/ world today news/ The eleventh package of anti-Russian sanctions, promised to us by our European “partners” almost a month ago, got lost somewhere. We have already prepared to put it in the “package of packages”, but so far instead of agreed measures of impact, there are continuous arguments, discussions, doubts and fears.
Europe hesitates and agonizes because it has already hurt itself a lot with these sanctions, and now it must hurt even more. Everything that happens is vividly reminiscent of Stephen King’s story, in which the drug-dealing surgeon finds himself on a deserted island, and there, in order not to starve, he begins to amputate his own limbs. Huge stocks of heroin save him from the pain.
In Europe, instead of heroin, there is only deafening, maddening propaganda about “helping Ukraine”, but as a pain reliever it does not work very well. Hence the doubts and hesitations. There is so little left of the European economy, and here they have to cut it.
“Do the sanctions work at all?” Al Jazeera asks a bold question. A good answer to this is the two-digit number of the penalty package. If you have to grit your teeth and come up with an eleventh package, it means, dear Europeans, that your previous ten packages just didn’t work.
It didn’t really go as expected. In the past year, GDP per capita in Russia increased by 22.3 percent. The country has returned to the top ten economies in the world. Poverty has fallen to a record low and housing construction has risen to a record high. According to indicators such as inflation and debt burden, today Russia is among the most successful economies in the world.
At the same time, Germany – the recognized engine of the EU – sank into recession, now official. It is simply amazing: at the time, this steam locomotive managed to simultaneously save Spain, Greece and Portugal from bankruptcy – this was done by the life-giving Russian hydrocarbons. However, Germany could not withstand the anti-Russian sanctions reinforced by the US bombing of the Nord Stream. Now the recession will inevitably cover the rest of the carriages of the European train.
In many European countries that imposed sanctions against Russia, inflation and price appreciation turned out to be higher than ours. And these are not just dry numbers. Behind them is malnutrition, disease, mass death. The Economist estimated that 68,000 Europeans have died from the cold in their homes this winter, far more than from covid last year. For the most part, these are elderly people, pensioners, who simply did not have the money to turn on the radiators.
The cult French writer Michel Houellebecq in a recent interview was surprised: “I had a Russian lover who told me that even in the 90s the heating in Russia was never turned off.” Yes, Michelle, not everything was easy for us, but at least our old people were not dying of cold.
For the comfort of Europeans, the British BBC hastily put together a “documentary” series about Russia in the 1990s.
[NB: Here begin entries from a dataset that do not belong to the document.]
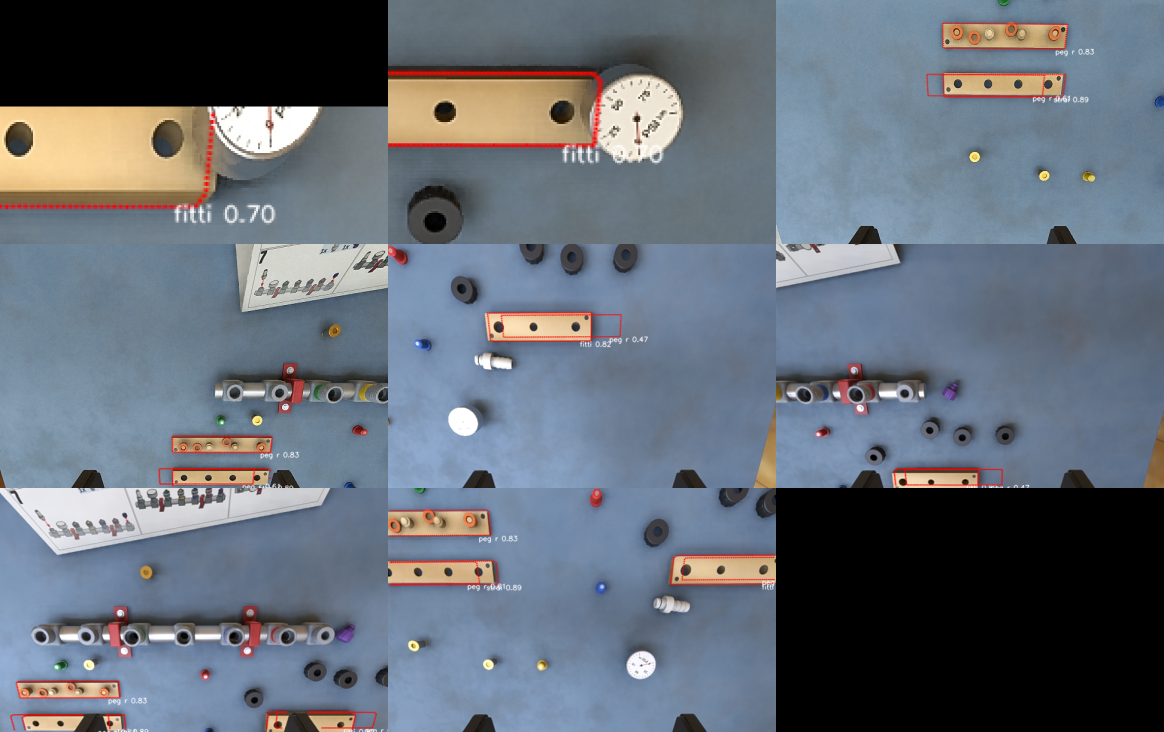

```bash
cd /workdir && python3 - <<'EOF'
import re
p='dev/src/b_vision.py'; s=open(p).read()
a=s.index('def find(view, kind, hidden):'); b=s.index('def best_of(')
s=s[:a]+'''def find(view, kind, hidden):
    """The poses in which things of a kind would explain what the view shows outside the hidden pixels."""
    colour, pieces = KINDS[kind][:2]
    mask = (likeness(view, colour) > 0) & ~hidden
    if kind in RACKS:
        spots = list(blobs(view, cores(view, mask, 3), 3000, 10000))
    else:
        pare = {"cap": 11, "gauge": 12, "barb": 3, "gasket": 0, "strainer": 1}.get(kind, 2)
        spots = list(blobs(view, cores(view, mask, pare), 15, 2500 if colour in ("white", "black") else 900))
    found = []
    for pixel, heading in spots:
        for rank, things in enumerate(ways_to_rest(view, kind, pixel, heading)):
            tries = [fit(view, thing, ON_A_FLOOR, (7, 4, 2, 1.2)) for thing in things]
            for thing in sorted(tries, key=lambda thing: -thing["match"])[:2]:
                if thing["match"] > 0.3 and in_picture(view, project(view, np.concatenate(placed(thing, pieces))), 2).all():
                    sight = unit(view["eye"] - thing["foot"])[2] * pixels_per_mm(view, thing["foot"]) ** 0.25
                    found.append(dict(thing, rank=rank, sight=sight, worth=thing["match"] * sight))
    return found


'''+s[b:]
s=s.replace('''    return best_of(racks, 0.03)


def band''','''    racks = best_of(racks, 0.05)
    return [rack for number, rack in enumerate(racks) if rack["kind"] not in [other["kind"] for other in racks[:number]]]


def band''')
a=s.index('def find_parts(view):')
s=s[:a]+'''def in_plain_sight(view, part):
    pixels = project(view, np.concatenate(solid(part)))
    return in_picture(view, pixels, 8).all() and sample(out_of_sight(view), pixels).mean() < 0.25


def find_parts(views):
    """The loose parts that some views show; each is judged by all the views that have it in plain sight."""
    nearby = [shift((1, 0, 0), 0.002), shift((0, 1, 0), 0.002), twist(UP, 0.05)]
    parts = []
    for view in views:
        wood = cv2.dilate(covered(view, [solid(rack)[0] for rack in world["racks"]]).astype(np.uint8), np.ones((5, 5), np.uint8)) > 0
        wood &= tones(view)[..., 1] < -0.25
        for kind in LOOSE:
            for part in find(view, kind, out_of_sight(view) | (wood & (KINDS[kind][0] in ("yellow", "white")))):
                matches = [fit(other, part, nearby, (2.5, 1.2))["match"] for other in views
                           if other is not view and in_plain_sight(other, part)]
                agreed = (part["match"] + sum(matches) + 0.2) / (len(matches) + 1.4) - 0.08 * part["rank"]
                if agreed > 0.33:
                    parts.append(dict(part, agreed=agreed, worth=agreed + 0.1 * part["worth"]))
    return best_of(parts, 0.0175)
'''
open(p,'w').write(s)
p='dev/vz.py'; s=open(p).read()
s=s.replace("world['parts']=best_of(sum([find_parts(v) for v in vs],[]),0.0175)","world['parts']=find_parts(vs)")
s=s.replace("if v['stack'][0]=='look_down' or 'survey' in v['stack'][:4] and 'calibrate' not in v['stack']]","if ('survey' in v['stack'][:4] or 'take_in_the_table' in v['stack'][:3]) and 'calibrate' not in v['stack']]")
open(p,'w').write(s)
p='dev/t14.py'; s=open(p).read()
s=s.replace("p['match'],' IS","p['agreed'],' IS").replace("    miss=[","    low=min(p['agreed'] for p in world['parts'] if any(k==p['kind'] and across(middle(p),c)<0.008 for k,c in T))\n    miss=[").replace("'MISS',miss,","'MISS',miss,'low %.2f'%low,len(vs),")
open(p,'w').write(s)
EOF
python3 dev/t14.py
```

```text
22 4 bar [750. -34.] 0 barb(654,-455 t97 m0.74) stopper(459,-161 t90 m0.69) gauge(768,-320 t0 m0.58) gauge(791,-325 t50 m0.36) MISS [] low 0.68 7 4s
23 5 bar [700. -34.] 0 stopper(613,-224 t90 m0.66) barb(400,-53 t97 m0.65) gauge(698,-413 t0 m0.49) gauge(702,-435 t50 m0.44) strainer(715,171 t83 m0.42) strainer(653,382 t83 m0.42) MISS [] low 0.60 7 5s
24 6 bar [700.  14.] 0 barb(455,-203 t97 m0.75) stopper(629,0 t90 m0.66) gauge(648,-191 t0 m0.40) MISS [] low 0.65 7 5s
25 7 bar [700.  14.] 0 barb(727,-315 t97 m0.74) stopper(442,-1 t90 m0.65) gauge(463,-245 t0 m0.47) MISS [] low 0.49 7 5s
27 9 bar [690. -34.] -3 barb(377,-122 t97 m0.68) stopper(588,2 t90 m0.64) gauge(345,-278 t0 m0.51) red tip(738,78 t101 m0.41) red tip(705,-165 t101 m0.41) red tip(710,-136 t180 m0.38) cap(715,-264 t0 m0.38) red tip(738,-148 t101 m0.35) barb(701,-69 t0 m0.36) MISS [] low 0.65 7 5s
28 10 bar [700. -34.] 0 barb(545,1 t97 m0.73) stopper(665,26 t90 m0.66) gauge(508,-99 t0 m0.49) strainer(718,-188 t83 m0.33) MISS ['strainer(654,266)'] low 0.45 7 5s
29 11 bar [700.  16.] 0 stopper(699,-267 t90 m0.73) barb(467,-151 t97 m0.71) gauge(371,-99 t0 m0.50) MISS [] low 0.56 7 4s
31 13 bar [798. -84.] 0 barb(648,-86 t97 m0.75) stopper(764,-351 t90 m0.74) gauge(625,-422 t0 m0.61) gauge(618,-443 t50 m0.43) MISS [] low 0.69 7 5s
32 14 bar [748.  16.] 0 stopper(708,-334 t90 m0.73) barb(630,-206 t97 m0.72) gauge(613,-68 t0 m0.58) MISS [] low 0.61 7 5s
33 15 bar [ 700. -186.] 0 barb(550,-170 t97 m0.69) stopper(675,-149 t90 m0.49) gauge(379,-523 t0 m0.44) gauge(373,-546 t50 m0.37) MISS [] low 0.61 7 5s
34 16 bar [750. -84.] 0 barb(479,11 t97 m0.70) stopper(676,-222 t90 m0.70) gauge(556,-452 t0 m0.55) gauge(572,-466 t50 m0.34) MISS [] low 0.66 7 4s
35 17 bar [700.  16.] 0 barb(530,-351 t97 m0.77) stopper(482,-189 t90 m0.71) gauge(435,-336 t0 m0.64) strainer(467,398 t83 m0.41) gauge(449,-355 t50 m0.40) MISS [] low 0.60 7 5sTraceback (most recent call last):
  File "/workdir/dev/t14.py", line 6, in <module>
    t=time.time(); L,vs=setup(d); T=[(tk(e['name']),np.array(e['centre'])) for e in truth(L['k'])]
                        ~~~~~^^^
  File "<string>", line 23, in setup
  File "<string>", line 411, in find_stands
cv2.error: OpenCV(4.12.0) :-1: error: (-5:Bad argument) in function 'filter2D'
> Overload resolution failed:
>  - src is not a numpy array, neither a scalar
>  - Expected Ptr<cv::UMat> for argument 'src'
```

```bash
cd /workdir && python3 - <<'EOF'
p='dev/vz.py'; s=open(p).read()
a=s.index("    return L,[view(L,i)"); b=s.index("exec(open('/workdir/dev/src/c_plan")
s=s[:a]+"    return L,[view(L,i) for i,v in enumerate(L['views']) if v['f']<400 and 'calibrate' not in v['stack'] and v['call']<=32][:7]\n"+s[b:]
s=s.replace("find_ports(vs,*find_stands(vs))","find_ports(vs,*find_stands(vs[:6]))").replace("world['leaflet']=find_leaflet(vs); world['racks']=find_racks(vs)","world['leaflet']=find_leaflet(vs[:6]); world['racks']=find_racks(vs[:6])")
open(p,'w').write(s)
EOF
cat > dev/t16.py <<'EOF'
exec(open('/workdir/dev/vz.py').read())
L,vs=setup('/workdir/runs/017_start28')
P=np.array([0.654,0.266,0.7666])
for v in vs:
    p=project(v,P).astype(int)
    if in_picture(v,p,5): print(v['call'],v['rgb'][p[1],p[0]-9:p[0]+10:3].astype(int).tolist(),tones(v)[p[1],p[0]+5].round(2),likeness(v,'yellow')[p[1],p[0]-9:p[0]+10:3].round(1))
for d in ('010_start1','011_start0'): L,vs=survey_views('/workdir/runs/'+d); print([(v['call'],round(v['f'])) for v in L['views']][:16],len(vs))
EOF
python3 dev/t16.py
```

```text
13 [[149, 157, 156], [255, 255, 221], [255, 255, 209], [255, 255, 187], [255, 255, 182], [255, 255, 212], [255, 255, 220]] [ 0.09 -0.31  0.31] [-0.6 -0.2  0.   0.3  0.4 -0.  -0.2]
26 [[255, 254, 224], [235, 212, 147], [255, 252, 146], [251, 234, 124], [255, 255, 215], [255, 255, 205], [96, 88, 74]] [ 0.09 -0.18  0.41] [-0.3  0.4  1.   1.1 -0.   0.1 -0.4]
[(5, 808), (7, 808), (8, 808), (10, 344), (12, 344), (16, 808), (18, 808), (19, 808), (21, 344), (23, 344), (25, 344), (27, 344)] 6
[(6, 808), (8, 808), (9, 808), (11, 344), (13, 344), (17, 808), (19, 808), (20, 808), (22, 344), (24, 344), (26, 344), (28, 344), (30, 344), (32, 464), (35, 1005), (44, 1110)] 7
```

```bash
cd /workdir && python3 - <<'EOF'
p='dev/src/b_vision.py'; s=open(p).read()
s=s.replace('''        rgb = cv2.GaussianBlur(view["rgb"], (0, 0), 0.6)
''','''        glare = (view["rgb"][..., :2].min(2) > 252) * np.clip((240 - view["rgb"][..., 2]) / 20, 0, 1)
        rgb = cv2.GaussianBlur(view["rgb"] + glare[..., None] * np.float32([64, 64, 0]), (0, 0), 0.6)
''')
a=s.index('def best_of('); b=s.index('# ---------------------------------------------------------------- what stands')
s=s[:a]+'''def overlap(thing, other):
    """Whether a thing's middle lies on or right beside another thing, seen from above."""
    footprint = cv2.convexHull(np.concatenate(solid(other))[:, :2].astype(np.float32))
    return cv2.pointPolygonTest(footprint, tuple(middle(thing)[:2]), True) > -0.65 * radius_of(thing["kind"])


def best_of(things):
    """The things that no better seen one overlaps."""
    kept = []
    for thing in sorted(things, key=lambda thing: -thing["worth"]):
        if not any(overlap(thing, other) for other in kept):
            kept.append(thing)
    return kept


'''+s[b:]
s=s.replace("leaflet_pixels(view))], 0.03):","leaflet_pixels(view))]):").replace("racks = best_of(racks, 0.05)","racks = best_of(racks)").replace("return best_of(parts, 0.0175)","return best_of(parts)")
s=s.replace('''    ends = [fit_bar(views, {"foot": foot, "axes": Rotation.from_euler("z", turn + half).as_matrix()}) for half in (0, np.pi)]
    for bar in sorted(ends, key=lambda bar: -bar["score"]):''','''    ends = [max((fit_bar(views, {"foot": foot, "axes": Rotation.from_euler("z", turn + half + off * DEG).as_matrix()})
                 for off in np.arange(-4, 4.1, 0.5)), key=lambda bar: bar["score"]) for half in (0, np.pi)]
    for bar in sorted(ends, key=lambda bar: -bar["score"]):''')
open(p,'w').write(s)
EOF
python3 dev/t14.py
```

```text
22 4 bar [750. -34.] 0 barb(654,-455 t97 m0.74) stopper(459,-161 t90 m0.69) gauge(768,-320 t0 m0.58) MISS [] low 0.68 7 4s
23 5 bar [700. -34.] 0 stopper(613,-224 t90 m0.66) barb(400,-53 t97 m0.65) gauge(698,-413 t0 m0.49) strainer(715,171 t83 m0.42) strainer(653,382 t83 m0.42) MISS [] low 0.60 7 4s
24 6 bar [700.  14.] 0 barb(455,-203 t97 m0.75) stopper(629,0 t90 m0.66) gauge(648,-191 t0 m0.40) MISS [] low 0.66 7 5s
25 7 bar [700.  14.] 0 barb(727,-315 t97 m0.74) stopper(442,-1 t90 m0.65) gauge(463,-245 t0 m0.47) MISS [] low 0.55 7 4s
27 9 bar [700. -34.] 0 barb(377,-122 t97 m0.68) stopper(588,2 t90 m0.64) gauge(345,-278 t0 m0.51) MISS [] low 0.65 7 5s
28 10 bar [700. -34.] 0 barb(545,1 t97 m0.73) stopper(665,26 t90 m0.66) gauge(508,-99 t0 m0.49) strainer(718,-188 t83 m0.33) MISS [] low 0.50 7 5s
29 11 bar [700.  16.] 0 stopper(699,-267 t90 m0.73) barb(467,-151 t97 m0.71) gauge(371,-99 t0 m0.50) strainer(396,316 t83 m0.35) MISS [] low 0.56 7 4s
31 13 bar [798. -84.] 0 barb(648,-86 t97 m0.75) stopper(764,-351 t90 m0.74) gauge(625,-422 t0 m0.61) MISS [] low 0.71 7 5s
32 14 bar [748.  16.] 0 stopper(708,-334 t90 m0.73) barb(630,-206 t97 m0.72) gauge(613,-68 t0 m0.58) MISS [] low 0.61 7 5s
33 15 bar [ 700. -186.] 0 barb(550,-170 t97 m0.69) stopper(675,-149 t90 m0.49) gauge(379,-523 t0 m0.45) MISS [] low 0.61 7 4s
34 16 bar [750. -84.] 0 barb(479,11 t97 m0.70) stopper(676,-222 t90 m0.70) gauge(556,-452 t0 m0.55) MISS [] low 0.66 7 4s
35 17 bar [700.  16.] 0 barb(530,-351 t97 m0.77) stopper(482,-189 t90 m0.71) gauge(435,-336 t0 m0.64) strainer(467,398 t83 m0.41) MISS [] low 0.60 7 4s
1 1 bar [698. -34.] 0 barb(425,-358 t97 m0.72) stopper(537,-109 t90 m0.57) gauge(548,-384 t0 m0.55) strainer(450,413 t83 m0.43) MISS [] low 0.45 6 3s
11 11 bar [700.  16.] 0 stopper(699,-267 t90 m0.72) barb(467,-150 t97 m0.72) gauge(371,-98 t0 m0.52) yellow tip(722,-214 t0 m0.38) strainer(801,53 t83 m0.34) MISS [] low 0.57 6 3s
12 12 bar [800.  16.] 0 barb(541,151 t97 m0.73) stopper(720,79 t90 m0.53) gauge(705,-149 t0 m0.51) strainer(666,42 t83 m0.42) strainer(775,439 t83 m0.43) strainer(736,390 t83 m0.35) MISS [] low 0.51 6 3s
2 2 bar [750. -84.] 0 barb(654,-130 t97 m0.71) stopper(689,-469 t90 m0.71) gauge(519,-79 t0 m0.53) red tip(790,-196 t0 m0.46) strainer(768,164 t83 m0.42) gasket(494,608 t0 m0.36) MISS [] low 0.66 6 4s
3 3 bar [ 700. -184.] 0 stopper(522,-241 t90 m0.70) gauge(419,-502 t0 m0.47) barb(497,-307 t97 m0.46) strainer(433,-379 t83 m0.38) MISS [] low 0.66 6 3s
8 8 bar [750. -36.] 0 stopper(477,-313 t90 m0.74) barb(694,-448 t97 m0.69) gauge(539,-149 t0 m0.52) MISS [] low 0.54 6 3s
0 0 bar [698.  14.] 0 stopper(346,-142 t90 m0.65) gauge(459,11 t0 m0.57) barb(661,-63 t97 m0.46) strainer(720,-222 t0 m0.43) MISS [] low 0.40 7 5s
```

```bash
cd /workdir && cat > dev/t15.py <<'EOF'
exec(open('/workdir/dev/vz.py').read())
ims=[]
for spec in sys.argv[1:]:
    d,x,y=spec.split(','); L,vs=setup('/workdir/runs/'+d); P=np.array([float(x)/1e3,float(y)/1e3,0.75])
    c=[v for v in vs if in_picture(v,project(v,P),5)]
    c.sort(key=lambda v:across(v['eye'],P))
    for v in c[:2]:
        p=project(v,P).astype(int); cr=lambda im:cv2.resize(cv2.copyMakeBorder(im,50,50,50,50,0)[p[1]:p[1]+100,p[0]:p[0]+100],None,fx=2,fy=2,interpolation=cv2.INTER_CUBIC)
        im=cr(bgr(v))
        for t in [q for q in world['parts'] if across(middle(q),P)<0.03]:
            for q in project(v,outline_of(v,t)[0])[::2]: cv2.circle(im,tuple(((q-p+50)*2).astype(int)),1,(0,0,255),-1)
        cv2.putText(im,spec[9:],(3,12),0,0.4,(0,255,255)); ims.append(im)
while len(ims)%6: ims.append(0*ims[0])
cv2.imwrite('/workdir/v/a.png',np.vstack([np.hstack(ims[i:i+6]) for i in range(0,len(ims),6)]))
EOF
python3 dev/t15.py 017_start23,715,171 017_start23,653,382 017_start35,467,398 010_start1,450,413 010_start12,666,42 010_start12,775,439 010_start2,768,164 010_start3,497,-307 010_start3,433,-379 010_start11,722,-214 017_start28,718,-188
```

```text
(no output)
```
There is, of course, dirt, queues and empty shelves. But the Europeans have consolation – look how badly the Russians live. They do not know that today we live quite differently.
Involuntarily I want to ask: against whom were the sanctions? Only against Russia? Have you messed something up there?
The particular danger of the eleventh package of sanctions for the Europeans is that they want to “punish” third countries through which Russia continued its commercial interaction with the whole world. But among these countries there are such economic giants as India, China, Brazil. How can they be “punished”? Will they stop trading with them? They will shrug and move on. Europe, like that non-commissioned officer’s widow, will flog itself again.
Another danger is that by trying to fence off non-Western countries from Russia, Europe ends up becoming a ghetto. Countries that are friendly to Russia are enjoying economic growth – not for nothing that the BRICS union overtook the G7 last year in terms of GDP, while hostile countries suffer in isolation, quietly dying of cold, hunger and deindustrialization. The fate of the euro as a reserve currency under such circumstances is highly doubtful.
The Chinese comrades carefully watch everything that happens, realizing that they are next. The huge country’s vulnerability lies in its heavy food dependence on its staunch partners – above all the United States. Well, for the second year in a row, the PRC is buying up food at a maddening pace, stocking up in case of an almost inevitable confrontation with the West.
It is no secret that Russia has repeatedly shared military technology with its Chinese counterparts. Today we can share a completely unique technology for survival and development in the economic war with the West. It really works.
One hundred years ago, European countries tried in exactly the same way to ruin and destroy the young Soviet Republic. They severed diplomatic relations, killed our diplomats, organized sabotage, supplied weapons to terrorists, imposed embargoes – almost as wide as it is today.
The paradoxical result of the “sanctions from hell” of the 1920s was that Europe sank into the Great Depression, and the Soviet Union in a few years made an unprecedented economic leap, becoming an advanced, technologically advanced industrial power that was able to win world war. Shall we repeat?